И вот теперь печатное дело. Его нужно было вводить непременно. Тот технологический и образовательный скачок, который здесь задумался Сотником, без большого количества книг был попросту невозможен. А для этого нужен был печатный типографский станок.
От руки книги было переписывать муторно и очень, очень долго. А вот до технологии штампа человечество дошло уже в глубокой древности. Взять те же рисунки на ткани в виде набойки или монеты из Древнего Египта, Греции и Рима. А ведь все это была печать или тот же штамп. В Китае так и вообще уже пять веков назад до этого времени начинали печатать самые настоящие книги. Там брали ровную дощечку из грушевого дерева, промазывали ее специальным рисовым клеем, а затем к ней прикладывали написанный тушью на тонкой бумаге текст. Он отпечатывался на доске, после чего умельцы аккуратно удаляли все пустые места, получая в итоге деревянный зеркальный штамп. Вот с него-то затем и печатали сначала отдельные текстовые листы, а затем даже и целые книги. Одна доска – это один лист, а если в этой книге три сотни страниц, ну или, скажем, пять? На каждую такую книгу требовалось по целой комнате для хранения этих печатных форм-досок. Весь этот процесс был непростым и очень, очень небыстрым. Только на одну резку такой доски уходило более месяца, а ведь при печати само дерево размокало, деформировалось и становилось совсем непригодным для использования.

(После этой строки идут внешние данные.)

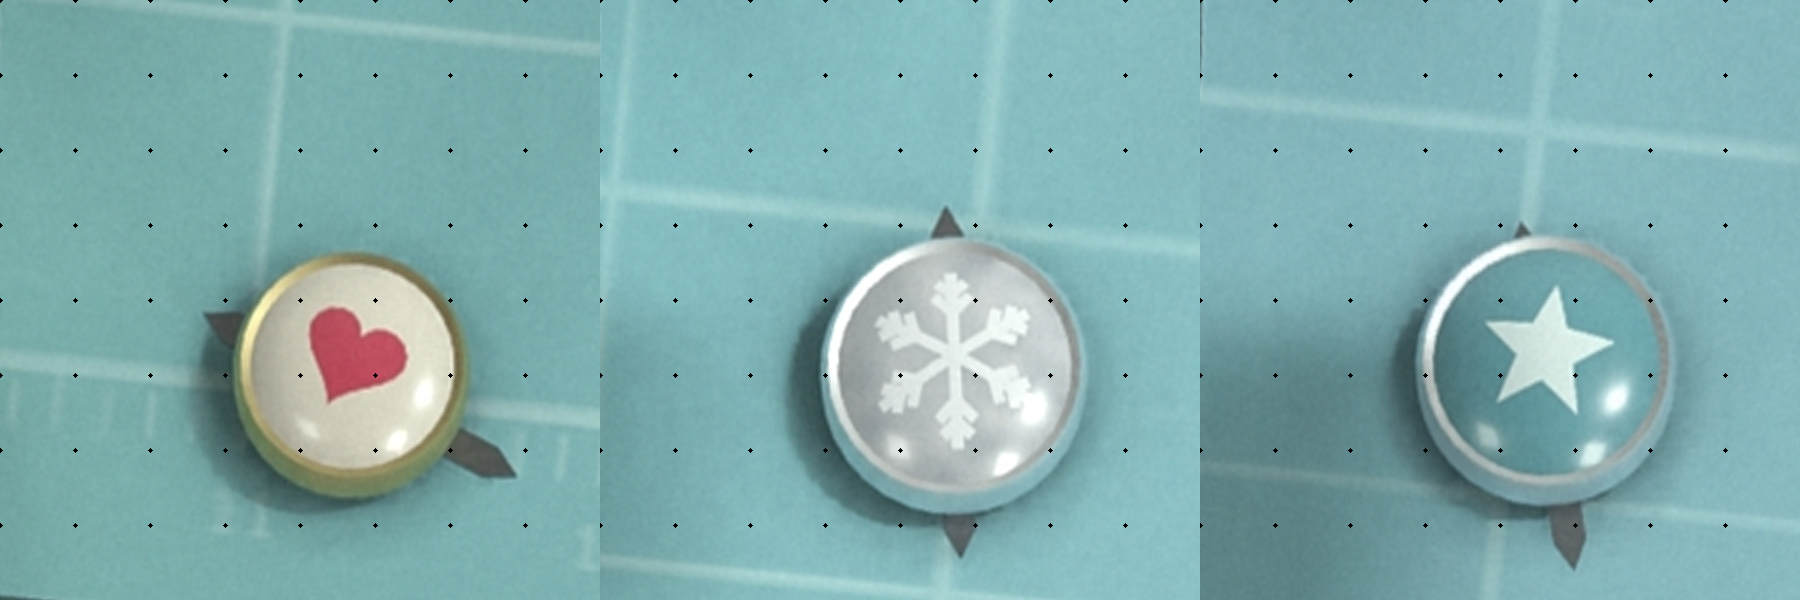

Нужно было идти дальше – вводить технологию печати подвижными металлическими литерами, где сама форма больше не создается целиком на всю страницу, а набирается из отдельных букв, словно бы конструктор. Вот собрали вы, скажем, одну страницу, напечатали ее, а затем рассыпали литеры, набрали новую, и пожалуйста, печатаете уже теперь следующий текст. Экономично, быстро и очень практично! И вот тут нужно было продумывать изобретение самого печатного станка.
Металлические литеры и простейшие наборные формы уже в этой мастерской были, и сейчас печатники упражнялись в самой простейшей технике. Бумажный лист они хорошо, плотно пристукивали или прижимали к намазанной краской форме. Но вот при наложении и снятии листа, как бы они ни старались, текст у них всегда оказывался смазанным, рисунок получался очень нечетким, а из-за разного нажима на форму к тому же еще и неравномерно окрашенным.
Без настоящего печатного станка дальше идти было просто невозможно, и в мыслях у Андрея, наблюдающего за муками своих мастеров, было придумать что-то типа пресса. Нужно было изобрести, как закрепить наборную форму в специальной рамке на ровной поверхности. А потом – как этот закрепленный лист накладывать на форму ровно, как бы «по иголкам», и уже затем сверху опускать специальный пресс с широкой и ровной доской. И вот этот самый пресс должен будет прижимать лист бумаги к форме с огромным усилием.
Типографскую краску тоже, похоже, придется теперь менять. Она здесь должна быть в меру вязкая и чистого, насыщенного цвета. Ну и, в общем-то, сами литеры, а вот тут уже академики все продумали и самостоятельно, без него. Ими брался стальной штамп, похожий на палочку, а на его конце уже была выгравирована буква. Этим штампом затем ударяли по медному брусу и получали вдавленную в нем матрицу. Затем эту матрицу вставляли в особую форму, состоявшую из двух составных частей. Расплавленный металл заливался в форму, а затем он остывал. Форму открывали, и на выходе получался металлический брусочек с рельефным изображением буквы на конце. Бери ее и другие буквы, да и собирай весь нужный тебе текст.
Работы тут было, конечно, непочатый край, но процесс уже пошел, и его теперь было не остановить. Не все академики верили, но Андрей уверял их с улыбкой, что через три года у каждого ученика школы будет своя книга по азбуке, грамматике, математике и даже по естественным наукам. А у вас на полочках, господа, так и вообще их по паре десятков будет стоять.
– Ну-ну, поживем – увидим! – качали головами академики, впервые взявшие в руки книгу здесь, в этом поместье.